The letter names seven corporations with Cleveland and several suburbs, and said they “constitute the principal problem.” Companies named included Republic Steel Corp., United States Steel Corp., Jones & Laughlin Steel Corp., Harshaw Chemical Co., Master Anodizer and Platers Inc., Modern Tool and Die Co. and Weather-Tite, a division of the Pacific Coast Co.
Yesterday’s letter came out of an investigation of a river fire June 22 that caused $50,000 damage to two key railroad trestles. A burning oil slick on the Cuyahoga River floated under the wooden bridges, spreading the blaze.
Richards’ letter said “the major source of oil in the Cuyahoga River is sewage pouring into the stream from a broken intercepting sewer of the city of Cleveland and also from storm and combined sewer discharges.
“The storm sewers contain oily wastes washed into them from automobile drippings on the streets and in filling stations. The sanitary sewers have oily wastes and the discharge from homes, businesses and industries.”

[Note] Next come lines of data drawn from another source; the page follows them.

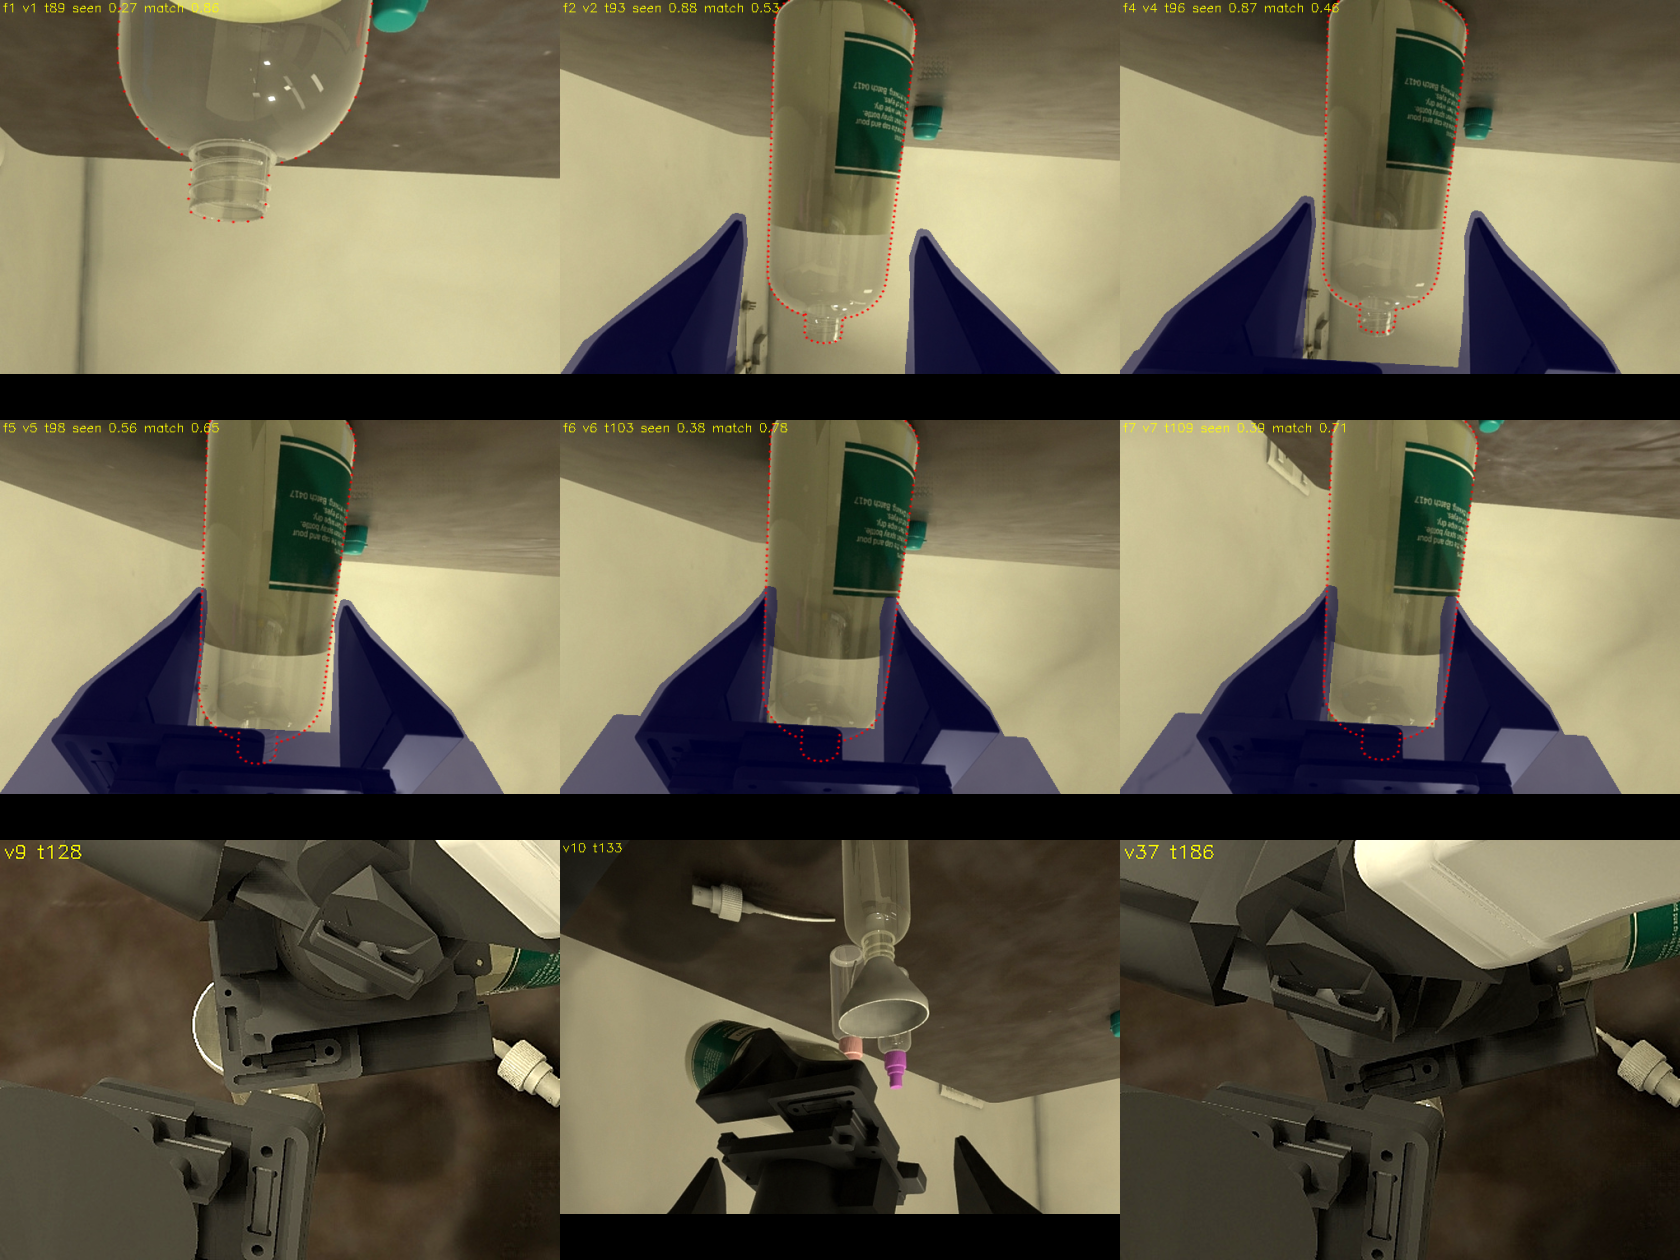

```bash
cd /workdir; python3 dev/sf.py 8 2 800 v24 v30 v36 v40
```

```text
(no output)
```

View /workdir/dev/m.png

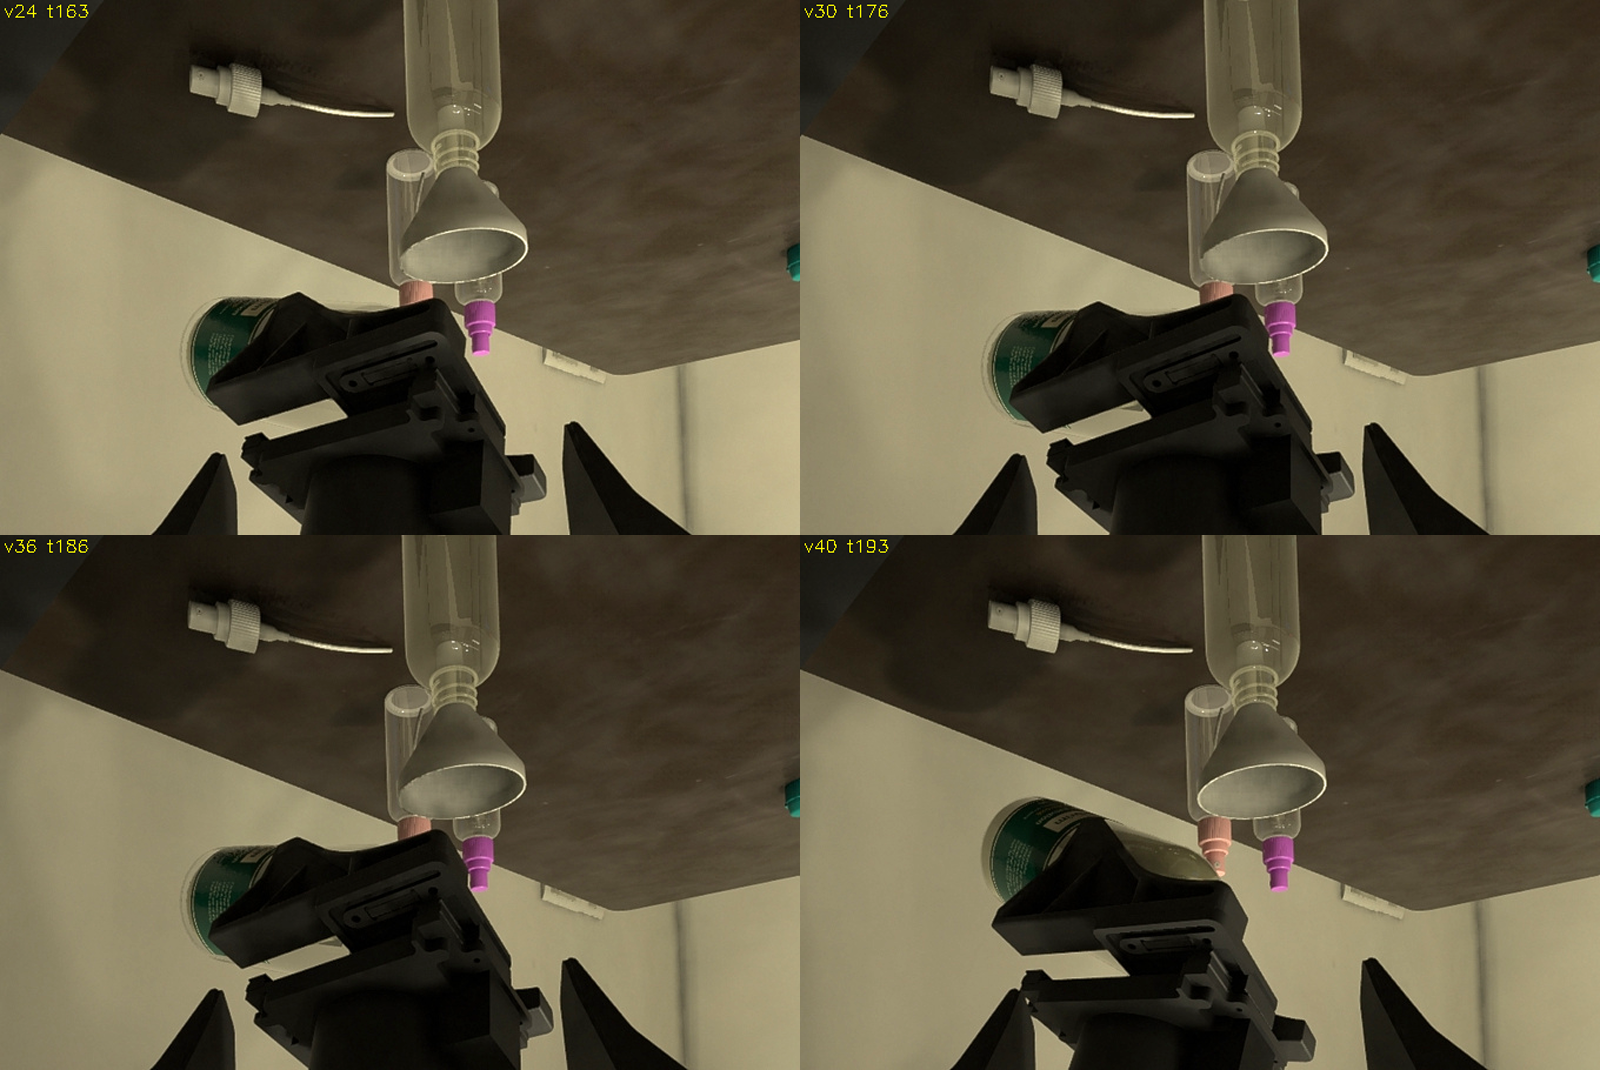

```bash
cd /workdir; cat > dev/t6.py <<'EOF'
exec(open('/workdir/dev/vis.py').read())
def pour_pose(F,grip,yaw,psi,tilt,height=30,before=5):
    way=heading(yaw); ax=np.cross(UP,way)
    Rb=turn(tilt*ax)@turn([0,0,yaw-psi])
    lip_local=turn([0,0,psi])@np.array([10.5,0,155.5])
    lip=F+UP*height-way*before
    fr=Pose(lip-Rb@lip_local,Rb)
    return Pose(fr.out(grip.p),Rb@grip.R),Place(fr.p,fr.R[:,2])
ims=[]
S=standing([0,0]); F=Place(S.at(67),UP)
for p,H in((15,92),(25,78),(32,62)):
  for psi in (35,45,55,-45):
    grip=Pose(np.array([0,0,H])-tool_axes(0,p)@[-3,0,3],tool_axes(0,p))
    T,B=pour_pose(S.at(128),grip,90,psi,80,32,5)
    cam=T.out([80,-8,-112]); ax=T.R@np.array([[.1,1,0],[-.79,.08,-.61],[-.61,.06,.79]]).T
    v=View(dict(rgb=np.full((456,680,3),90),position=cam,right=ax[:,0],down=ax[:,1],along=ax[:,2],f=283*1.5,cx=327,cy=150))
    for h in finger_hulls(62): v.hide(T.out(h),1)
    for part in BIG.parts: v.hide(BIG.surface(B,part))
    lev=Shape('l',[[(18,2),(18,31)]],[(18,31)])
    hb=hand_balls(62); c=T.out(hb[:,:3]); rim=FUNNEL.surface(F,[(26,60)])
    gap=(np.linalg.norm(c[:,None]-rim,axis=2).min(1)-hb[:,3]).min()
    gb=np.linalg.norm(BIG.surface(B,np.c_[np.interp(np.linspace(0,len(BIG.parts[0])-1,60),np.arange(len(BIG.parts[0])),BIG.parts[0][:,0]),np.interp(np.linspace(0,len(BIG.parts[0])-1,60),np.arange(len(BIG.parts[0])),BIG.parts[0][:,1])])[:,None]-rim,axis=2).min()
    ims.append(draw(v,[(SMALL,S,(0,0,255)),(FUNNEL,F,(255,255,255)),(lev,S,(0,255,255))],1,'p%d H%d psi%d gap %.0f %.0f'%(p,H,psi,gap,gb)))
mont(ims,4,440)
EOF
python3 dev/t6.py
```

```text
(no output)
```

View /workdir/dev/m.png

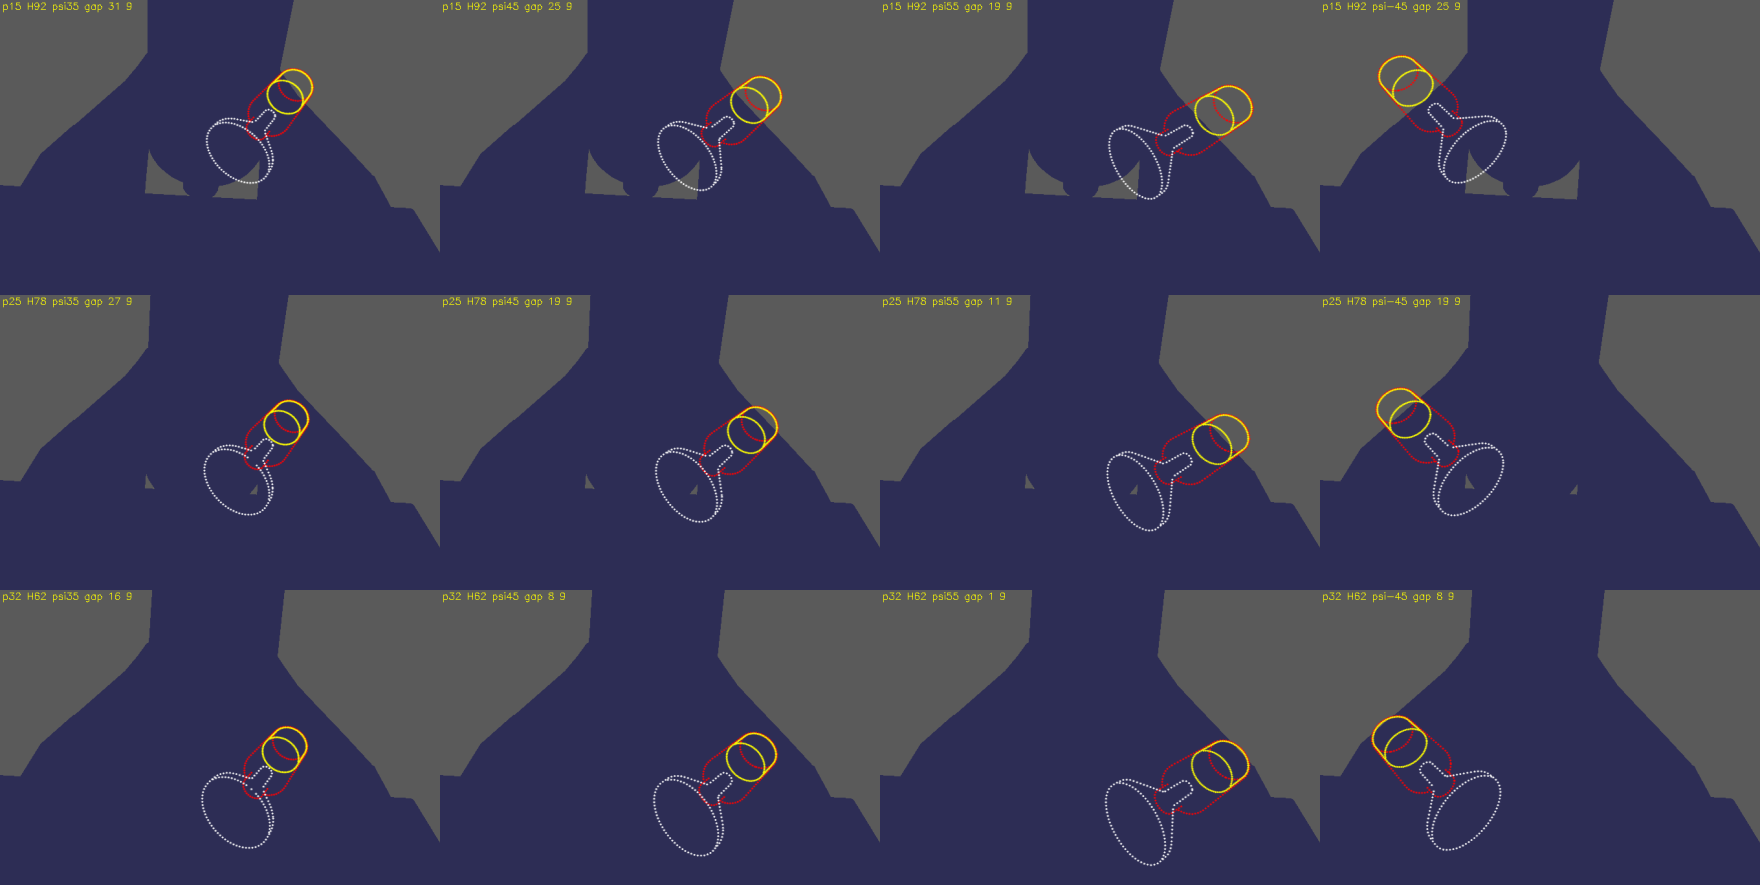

“Cleveland has been exceedingly laggard in carrying out the pollution abatement program to which it agreed in representative appearances before the Ohio Water Pollution Board,” the letter charged.
Richards threatened three possible measures to enforce the pollution control:
1) A freeze on all new building in the city.
2) A ban on industrial expansion any place where waste treatment is inadequate.
3) Legal action to close industrial plants that do not cooperate.
No time limit is set in the letter, but Richards said “the Water Pollution Control Board will take up each case individually. It currently has under consideration the City of Cleveland’s request for renewal of its waste discharge permit.”
The letter names six needs in which the city has been slow in meeting its own program…“It is obvious that Cleveland itself is a major contributor to the problems of the Cuyahoga River and that a major cleanup cannot be accomplished until the city corrects its own faults,” the letter said.
The Plain Dealer published this editorial on July 8, 1969:
Bickering Won’t Clean Water
Bickering between Cleveland and the state over who bears responsibility for the condition of the Cuyahoga River, a stream so polluted it catches fire from time to time, will not improve the quality of this filthy stream.
Cleveland justifiably criticizes the state for permitting industries to pour wastes into the river.
Ohio is right in rapping the city for delays in improving its sewage plants and for the poor condition of a big interceptor sewer which has broken down three times in the last three years, allowing raw sewage to flow into the river.
An oil slick which caught fire recently, causing $50,000 damage, occasioned the recriminations. Cleveland blamed the state for permitting oily wastes to enter the stream. Ohio responded that the city’s sewer system is the major source of oily wastes.
The truth lies someplace between. Both city and state must share blame for the poor quality of river water. Instead of fighting with each other, they should work together to clean up the river.
Cleveland has a broad plan for improving the sewer system. It has money to get started. It has a high-powered Clean Water Task Force to oversee the work. It should get on with the job.
Ohio has the power to end both industrial and municipal pollution. It has money to help municipalities with the task. It has a high-powered water development authority to assist both industries and cities in controlling pollution. It should get moving, too.